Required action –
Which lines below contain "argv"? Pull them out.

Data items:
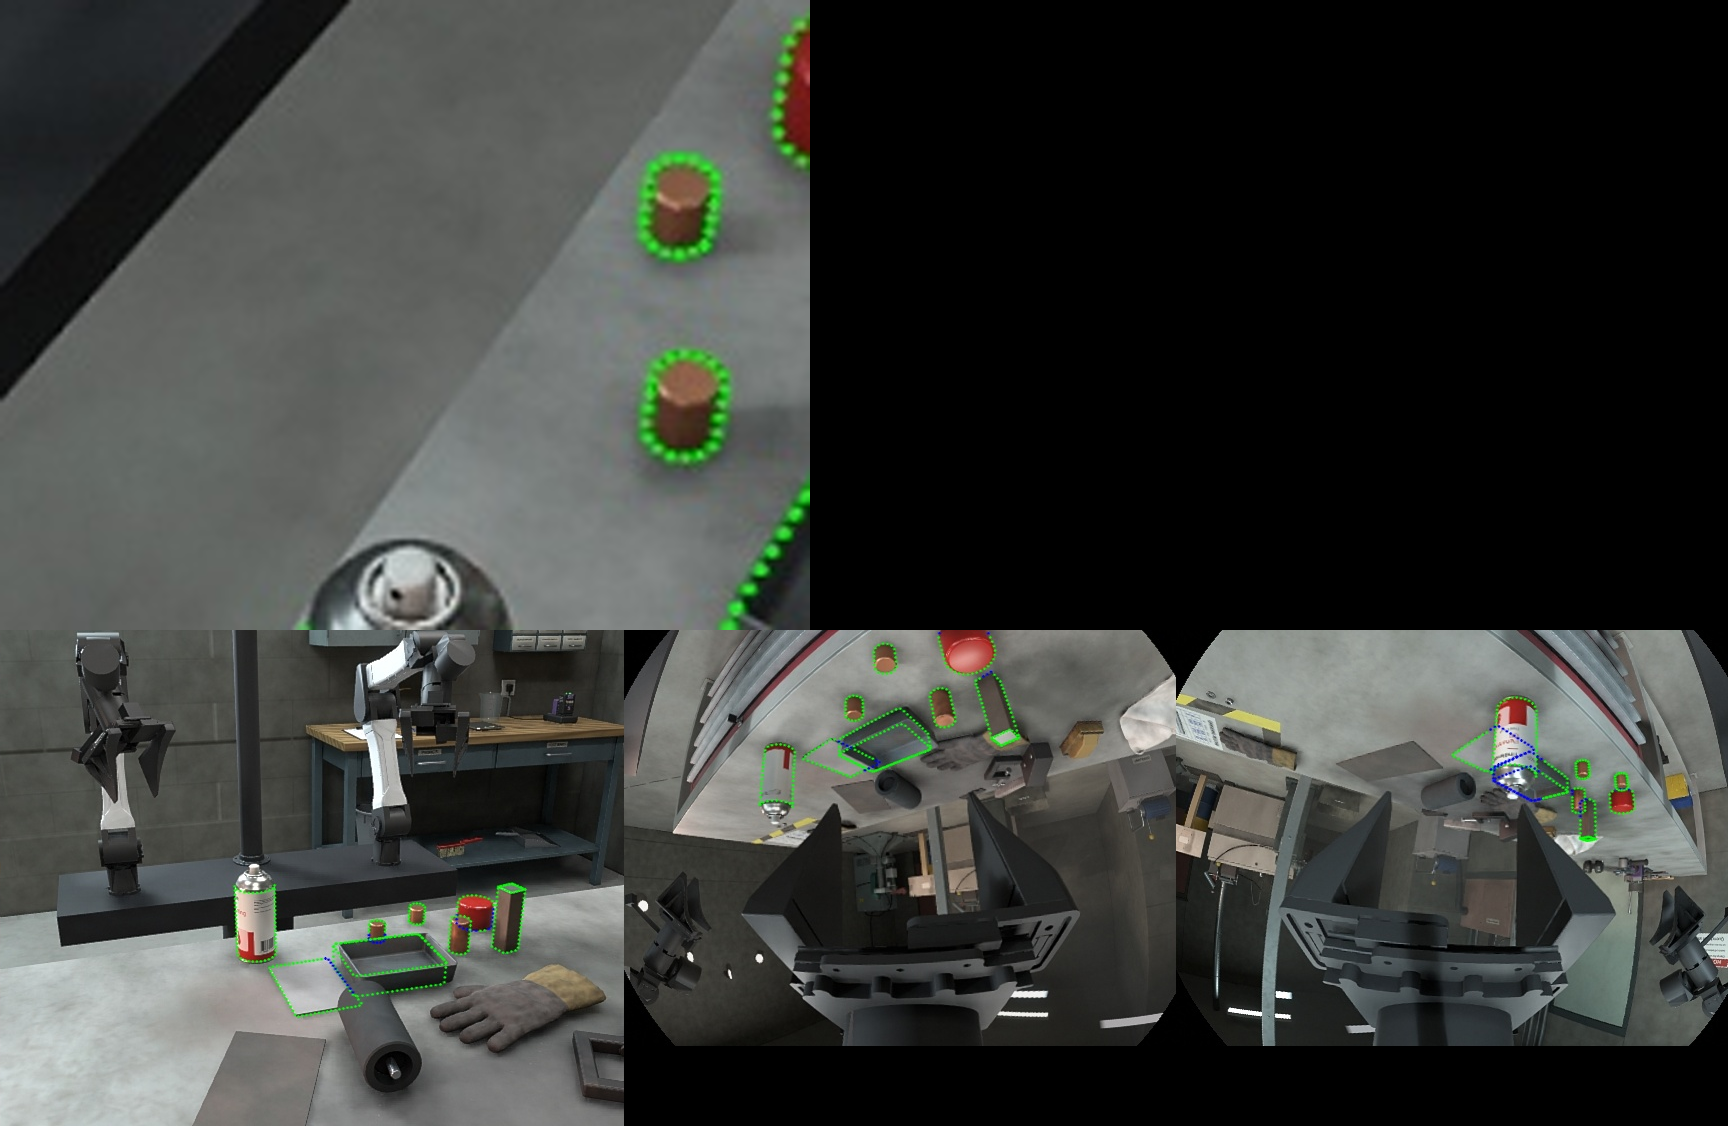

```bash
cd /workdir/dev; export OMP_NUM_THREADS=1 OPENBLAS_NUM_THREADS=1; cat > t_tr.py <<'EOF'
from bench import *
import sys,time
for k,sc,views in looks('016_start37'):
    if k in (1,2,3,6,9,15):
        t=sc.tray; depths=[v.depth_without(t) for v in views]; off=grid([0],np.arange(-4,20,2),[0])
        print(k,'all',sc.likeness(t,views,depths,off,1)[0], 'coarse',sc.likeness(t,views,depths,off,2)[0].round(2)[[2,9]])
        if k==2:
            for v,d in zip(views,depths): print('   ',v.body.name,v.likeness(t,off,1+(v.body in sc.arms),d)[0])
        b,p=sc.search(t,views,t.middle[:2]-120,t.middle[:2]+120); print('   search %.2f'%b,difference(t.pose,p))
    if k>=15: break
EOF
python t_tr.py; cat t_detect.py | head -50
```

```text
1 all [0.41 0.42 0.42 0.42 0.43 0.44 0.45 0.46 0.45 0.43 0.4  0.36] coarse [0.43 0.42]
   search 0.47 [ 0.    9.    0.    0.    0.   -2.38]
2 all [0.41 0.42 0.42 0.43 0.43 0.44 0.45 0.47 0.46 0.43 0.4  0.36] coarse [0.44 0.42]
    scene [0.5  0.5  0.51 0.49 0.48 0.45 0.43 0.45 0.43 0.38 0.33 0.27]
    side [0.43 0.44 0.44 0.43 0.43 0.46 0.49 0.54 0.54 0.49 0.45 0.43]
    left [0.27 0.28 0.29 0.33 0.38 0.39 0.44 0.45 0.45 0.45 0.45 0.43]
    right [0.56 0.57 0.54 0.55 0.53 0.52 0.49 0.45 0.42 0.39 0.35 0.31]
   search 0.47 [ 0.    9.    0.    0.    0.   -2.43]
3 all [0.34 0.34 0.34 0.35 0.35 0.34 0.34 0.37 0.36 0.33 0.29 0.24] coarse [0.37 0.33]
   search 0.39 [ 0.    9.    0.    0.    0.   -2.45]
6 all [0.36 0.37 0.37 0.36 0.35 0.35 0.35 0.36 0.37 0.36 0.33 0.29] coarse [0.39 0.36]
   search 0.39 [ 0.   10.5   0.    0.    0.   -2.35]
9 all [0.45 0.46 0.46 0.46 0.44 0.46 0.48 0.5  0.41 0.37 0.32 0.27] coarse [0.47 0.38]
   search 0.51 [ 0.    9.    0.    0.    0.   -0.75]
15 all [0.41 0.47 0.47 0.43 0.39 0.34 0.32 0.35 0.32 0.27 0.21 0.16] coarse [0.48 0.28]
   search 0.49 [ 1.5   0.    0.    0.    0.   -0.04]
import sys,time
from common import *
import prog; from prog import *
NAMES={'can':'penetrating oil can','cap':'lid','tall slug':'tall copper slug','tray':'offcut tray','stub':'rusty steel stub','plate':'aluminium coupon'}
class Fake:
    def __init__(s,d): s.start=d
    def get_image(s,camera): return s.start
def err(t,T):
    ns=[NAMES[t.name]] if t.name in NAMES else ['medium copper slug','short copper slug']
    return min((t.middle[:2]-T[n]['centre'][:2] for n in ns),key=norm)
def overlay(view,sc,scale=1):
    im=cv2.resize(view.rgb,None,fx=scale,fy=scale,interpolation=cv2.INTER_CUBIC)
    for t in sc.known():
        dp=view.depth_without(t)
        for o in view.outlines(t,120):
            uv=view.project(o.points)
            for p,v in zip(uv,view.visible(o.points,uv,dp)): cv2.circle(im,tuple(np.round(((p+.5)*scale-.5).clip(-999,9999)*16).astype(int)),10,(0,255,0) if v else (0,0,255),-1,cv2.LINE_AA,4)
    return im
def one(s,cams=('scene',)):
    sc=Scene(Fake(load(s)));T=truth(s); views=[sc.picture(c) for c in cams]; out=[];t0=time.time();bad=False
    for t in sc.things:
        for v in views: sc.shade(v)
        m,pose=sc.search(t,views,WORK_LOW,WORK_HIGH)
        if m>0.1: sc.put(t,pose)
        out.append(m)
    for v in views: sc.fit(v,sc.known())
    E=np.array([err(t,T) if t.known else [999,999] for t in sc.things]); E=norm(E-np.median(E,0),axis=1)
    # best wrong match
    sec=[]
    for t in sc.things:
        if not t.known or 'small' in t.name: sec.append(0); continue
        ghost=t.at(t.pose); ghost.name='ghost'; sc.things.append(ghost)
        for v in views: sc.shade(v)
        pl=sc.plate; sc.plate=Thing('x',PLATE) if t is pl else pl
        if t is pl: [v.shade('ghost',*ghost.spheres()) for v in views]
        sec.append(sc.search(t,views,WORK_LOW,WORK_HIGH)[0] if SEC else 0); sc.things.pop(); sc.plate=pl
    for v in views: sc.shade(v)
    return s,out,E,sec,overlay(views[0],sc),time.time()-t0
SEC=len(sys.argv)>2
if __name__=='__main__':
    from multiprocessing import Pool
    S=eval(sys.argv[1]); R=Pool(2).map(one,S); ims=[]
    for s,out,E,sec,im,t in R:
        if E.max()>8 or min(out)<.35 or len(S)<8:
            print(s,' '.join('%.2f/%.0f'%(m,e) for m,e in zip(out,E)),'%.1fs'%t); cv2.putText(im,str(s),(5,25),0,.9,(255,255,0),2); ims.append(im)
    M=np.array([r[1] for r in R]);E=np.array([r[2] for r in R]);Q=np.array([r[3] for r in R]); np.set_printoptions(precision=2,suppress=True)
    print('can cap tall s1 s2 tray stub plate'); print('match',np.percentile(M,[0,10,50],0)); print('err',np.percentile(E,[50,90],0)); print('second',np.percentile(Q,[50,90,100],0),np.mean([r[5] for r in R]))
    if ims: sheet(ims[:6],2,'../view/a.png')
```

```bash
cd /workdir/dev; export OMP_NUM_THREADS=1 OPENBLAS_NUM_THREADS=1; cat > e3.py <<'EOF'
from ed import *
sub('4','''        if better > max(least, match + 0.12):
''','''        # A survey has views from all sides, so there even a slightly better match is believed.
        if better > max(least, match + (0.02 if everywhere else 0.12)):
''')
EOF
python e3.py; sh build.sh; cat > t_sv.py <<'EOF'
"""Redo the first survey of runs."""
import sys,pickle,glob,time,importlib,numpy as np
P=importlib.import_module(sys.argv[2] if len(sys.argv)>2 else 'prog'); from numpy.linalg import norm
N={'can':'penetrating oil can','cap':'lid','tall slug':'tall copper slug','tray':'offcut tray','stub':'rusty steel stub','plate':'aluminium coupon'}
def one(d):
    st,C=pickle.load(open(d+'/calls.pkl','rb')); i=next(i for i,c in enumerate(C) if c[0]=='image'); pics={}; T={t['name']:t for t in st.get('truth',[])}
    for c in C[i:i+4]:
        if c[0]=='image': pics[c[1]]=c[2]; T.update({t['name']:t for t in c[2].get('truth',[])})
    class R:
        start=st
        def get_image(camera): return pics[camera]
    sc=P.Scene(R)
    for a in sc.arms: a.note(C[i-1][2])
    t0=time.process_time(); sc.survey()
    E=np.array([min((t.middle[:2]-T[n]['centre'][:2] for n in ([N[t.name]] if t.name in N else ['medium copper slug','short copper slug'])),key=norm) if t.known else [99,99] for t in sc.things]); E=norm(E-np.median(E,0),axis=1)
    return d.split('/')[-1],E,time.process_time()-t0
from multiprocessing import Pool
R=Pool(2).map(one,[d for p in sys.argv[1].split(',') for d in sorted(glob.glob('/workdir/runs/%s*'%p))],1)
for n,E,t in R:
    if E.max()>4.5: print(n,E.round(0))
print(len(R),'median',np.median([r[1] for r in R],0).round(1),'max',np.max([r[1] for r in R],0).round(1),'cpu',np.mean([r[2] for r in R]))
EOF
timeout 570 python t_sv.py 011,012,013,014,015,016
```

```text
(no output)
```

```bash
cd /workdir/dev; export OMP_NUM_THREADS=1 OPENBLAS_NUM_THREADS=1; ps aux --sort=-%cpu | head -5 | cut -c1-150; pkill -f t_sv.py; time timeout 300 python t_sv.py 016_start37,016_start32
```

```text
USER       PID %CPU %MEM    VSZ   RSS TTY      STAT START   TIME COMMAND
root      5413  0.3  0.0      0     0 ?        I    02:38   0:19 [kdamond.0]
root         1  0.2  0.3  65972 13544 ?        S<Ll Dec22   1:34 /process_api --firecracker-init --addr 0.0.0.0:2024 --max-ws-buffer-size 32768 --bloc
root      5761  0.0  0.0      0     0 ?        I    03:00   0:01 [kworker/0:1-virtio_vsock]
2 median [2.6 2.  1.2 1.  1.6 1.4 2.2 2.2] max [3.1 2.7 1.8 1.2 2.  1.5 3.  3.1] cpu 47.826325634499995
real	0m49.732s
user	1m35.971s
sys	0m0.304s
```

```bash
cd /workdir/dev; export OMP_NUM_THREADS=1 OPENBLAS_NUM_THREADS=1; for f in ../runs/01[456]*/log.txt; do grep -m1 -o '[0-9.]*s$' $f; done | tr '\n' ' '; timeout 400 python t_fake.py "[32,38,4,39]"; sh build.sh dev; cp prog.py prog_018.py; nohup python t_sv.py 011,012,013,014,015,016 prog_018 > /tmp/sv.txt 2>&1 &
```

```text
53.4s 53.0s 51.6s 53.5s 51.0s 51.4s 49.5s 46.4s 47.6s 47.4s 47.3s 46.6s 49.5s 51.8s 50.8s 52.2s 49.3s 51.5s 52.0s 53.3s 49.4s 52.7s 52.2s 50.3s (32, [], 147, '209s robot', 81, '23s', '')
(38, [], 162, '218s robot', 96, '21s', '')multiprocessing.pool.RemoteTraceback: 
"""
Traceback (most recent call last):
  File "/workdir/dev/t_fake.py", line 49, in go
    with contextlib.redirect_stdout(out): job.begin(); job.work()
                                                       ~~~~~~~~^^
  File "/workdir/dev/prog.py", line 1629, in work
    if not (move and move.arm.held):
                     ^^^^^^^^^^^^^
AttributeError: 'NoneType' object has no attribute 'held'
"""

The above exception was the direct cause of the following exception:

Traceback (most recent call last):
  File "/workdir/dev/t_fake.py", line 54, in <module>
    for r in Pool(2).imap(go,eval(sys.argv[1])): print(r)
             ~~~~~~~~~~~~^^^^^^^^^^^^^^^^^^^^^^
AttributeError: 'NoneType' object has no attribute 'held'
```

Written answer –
SEC=len(sys.argv)>2
    S=eval(sys.argv[1]); R=Pool(2).map(one,S); ims=[]
P=importlib.import_module(sys.argv[2] if len(sys.argv)>2 else 'prog'); from numpy.linalg import norm
R=Pool(2).map(one,[d for p in sys.argv[1].split(',') for d in sorted(glob.glob('/workdir/runs/%s*'%p))],1)
    for r in Pool(2).imap(go,eval(sys.argv[1])): print(r)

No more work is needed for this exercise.